Hanke, who previously led the Toronto Trust Argentina — the world’s best-performing fund in 1995 — added that bitcoin (BTC-USD) could face heightened volatility in the coming months, particularly in the lead-up to the US presidential election on 5 November.
“Bitcoin is a risk-over-the-moon asset. It’s almost off the charts in terms of risk,” he said, categorising it as highly speculative. For those looking to reduce risk, Hanke advised against adding bitcoin to their portfolios.
The impact of the US presidential election
As the 2024 US presidential election approaches, Hanke voiced concerns about the economic policies of both candidates, Donald Trump and Kamala Harris.

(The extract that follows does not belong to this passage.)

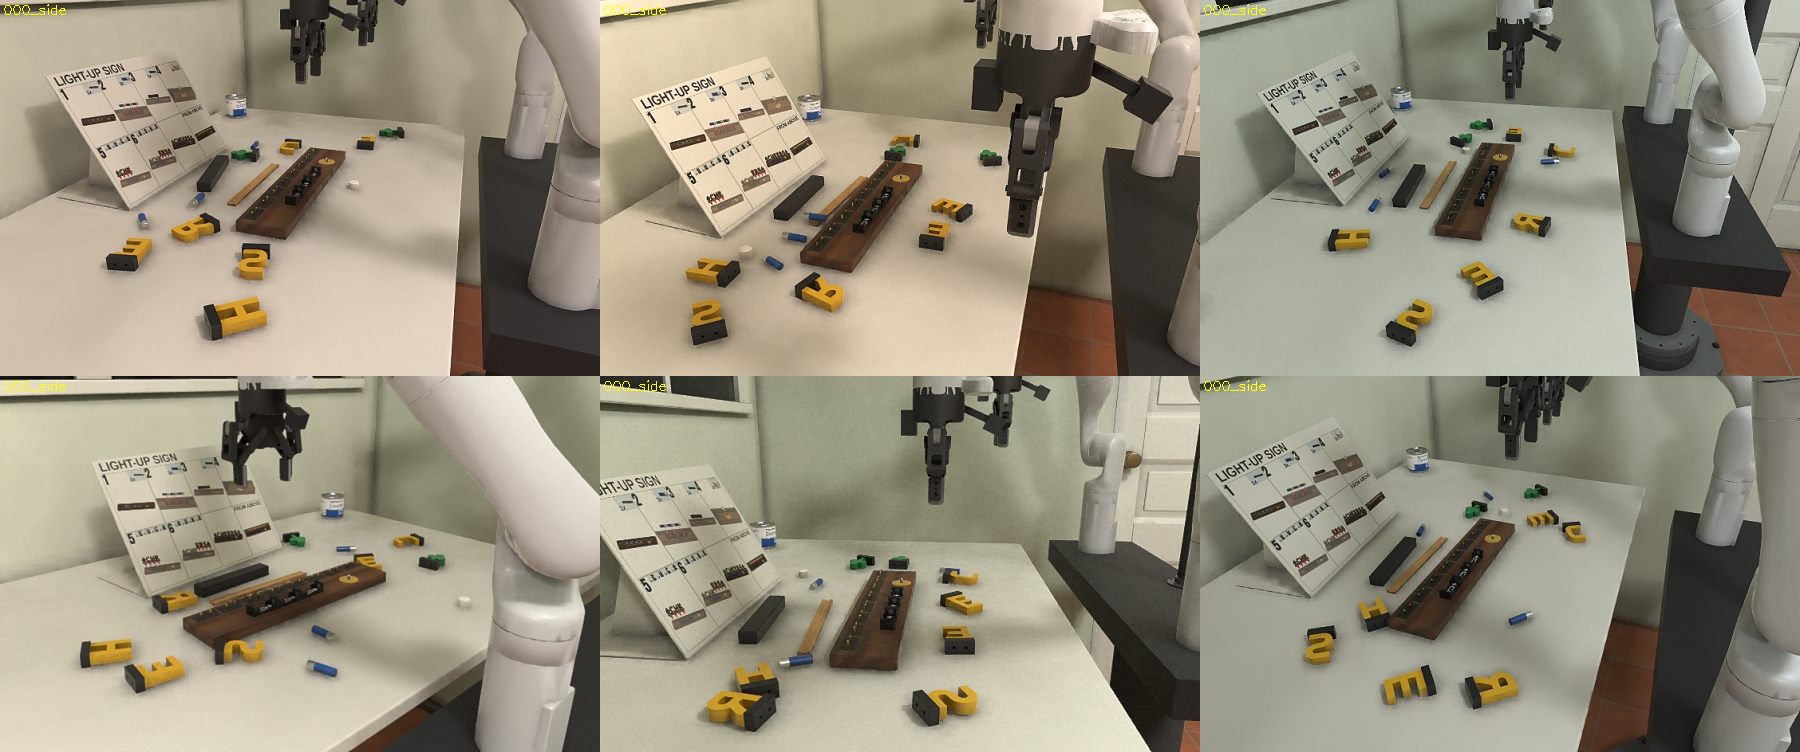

Hanke criticized Harris for advocating policies he believes would lead to increased government control and reckless spending, including her proposals for tax credits for small businesses and $25,000 in housing assistance.
Similarly, Hanke was sharply critical of Trump, particularly his protectionist stance. “What is he talking about? Protectionism, this is bad news,” Hanke said, highlighting the potential economic damage that such isolationist policies could inflict on the already fragile US economy.